A flicker of light above him. A flare. "Hello, Agent Washington," Sigma says.
Wash blinks. Coughs. "Sigma," he says. His voice is small and shaking. He remembers... he remembers the twins beside his bed. Telling him everything's okay. Telling him Epsilon's gone. Telling him lots of things. "Sigma, what's happening? Did we crash?"
"We did," Sigma says. "The traitors will be punished. This is only a minor setback."
"Oh," says Wash. He coughs again.
"Your armor's integrity has been compromised," Sigma explains, helpfully. "It is no longer airtight. The power cell was damaged in the crash."
Wash's eyes are watering; smoke, he realizes. He can't move. "I can't move."
"Here," says Sigma.
Maine looms in nearer, wedges a hand under Wash's chin and pops the seals, yanking off his helmet. Wash chokes on the influx of smoke, coughing, trying to curl in on himself, but the armor won't move without power. "Maine. Maine, c'mon, get me out of this."
Maine stares, tilts his head to one side. Wash feels small, pinned, and the sensation is starting a slow boil of panic in his chest. "Sigma, what—"
"We do not have much time," Sigma says. "He no longer has Epsilon. He is not important. Help is on the way, Agent Washington. We have... other matters that need attending."
Maine grunts and straightens up, Sigma flaring at his side.
Epsilon is distant, Wash thinks, but not entirely gone. His memory isn't something that can be excised surgically. There are flashes. There are fragments, pieces.
He remembers Sigma's smile.
"I remember," Wash chokes out through another coughing fit.
In an instant, Sigma is beside him again. "What do you remember, Agent Washington?"
Wash stares at him through streaming eyes. "Everything."
Sigma flinches, recovers, sighs. "We are running out of time. Many people are running out of time. Agent Maine."
Maine is crouched beside Wash again. Wash barely has time to register the knife in Maine's hand before it's pressing delicately into the skin just below his right eye.
"Maine," Wash says. He knows he could jack-knife, twist up, force Maine away, if not for the armor weighing down his limbs. He can't move. He swallows another cough, shuddering. "Maine, what are you doing?"

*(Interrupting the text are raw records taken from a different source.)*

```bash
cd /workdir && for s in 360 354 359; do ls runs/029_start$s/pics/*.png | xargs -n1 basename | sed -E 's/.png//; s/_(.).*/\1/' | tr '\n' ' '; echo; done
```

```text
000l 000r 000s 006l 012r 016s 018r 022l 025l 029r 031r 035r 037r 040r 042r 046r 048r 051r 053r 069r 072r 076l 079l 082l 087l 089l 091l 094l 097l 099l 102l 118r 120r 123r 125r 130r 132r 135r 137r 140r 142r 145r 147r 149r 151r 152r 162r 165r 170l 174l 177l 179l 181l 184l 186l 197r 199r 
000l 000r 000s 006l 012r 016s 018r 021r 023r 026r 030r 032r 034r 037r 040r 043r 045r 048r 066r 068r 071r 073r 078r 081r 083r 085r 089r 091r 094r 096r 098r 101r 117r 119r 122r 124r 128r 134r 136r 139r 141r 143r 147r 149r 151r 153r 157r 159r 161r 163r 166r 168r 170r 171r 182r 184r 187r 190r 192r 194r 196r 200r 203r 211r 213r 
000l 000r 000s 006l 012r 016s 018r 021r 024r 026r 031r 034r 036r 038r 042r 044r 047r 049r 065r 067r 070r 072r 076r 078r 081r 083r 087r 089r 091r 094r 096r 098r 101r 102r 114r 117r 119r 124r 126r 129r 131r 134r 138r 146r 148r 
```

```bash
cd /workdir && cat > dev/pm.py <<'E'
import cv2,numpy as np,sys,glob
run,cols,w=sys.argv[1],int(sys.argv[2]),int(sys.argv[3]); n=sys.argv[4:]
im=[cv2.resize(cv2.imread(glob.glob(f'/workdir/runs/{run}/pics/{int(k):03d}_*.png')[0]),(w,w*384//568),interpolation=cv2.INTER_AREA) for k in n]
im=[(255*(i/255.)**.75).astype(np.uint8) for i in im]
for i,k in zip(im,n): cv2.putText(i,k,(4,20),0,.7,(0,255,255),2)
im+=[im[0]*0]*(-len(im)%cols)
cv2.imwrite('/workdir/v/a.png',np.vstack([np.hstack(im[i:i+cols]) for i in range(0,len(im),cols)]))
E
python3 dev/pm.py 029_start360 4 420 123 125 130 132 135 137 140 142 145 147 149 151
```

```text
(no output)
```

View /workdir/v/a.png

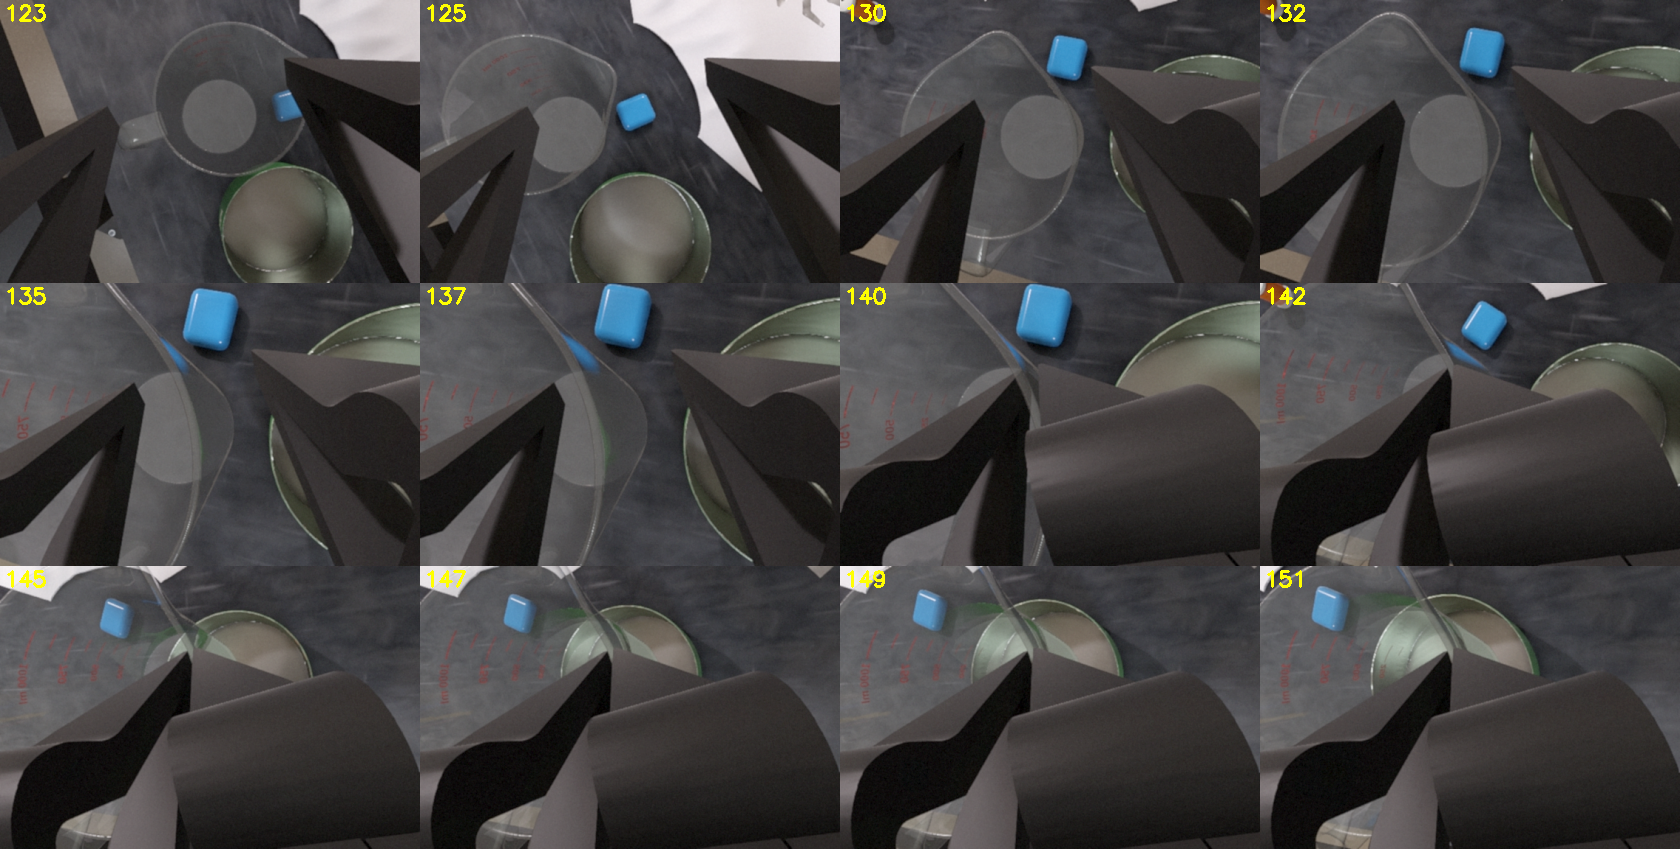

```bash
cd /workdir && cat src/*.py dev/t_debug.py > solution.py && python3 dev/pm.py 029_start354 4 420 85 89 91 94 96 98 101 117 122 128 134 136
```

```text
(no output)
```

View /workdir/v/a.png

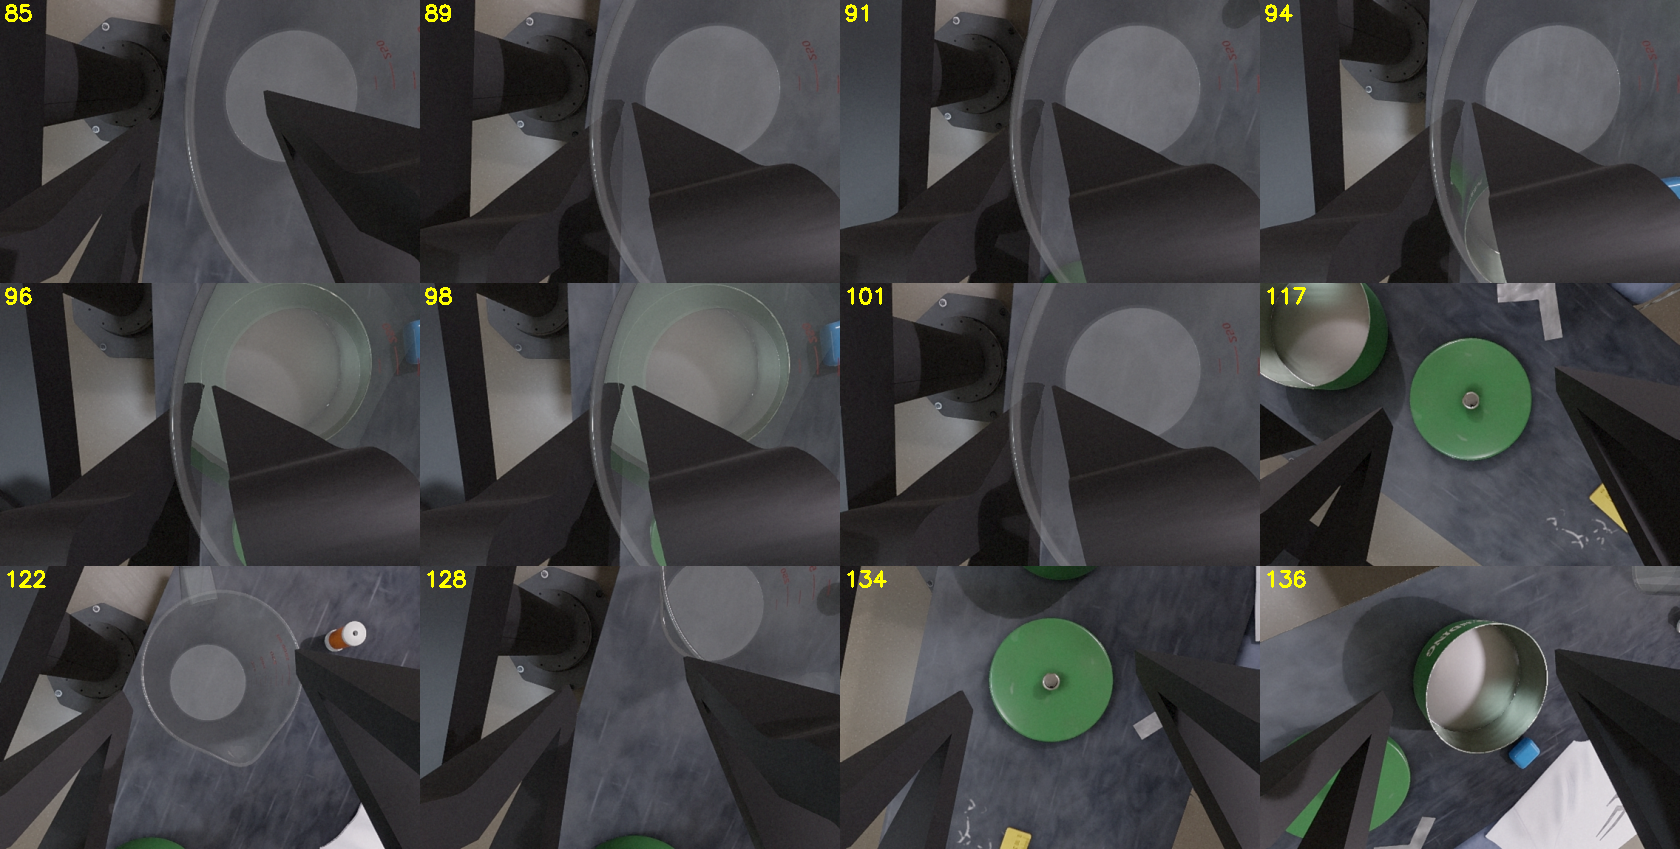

Maine tilts his head again, traces the knife across the bridge of Wash's nose. It doesn't hurt; he's not pushing hard. Wash holds his breath. Maine puts a little more weight into the tip of the blade. "Maine."
"Perhaps it is better this way," Sigma says. He sounds very far away, impossibly distant beyond the roaring in Wash's ears. "When they find him, after all these betrayals, they will want to discover what he knows. He will suffer, Agent Maine. You know that there is something you can do for him now."
Maine's hand is shaking. The knife skitters across Wash's cheek, draws a thin, sharp line. The shock of it drags Wash out of his stupor, icy adrenaline shifting his mind back into focus. "Maine. Maine, listen to me. You have to take Sigma offline. Just for a second. Just for-"
"He will suffer, Agent Maine," Sigma says again. "They will all suffer. You can prevent that."
Maine's shaking stills. Wash only has time to say, "No, wait," before Maine reaches out, drags down the high collar of his bodysuit, and slits his throat.
Wash jerks, wrenching his arms inside the bonds of his armor, but they're pinned down, he's pinned down. The first ragged gasp he manages is almost drowned out by the frantic pulse of his heartbeat. His thoughts are frantic, unfinished. He has to... he just has to...
"He will die quickly," Sigma says, a brighter flare among the encroaching flames. "You did well."
Maine, his white armor marred by a spray of blood, gives a heavy sigh, drags himself to his feet, and then his footsteps are receding.
Wash stares up through the hole in the hull. Somewhere the memory of Epsilon is gasping, and somewhere Allison is running, and somewhere his friends are falling one by one, and somewhere entirely different he's waiting to bleed out, writhing inside his armor but already weakening, choking on a scream that he's not entirely sure is his own. His limbs are heavy and numb, and the darkness encroaching on his vision pulses and throbs. It doesn't... it doesn't hurt as much as he expected. It doesn't hurt.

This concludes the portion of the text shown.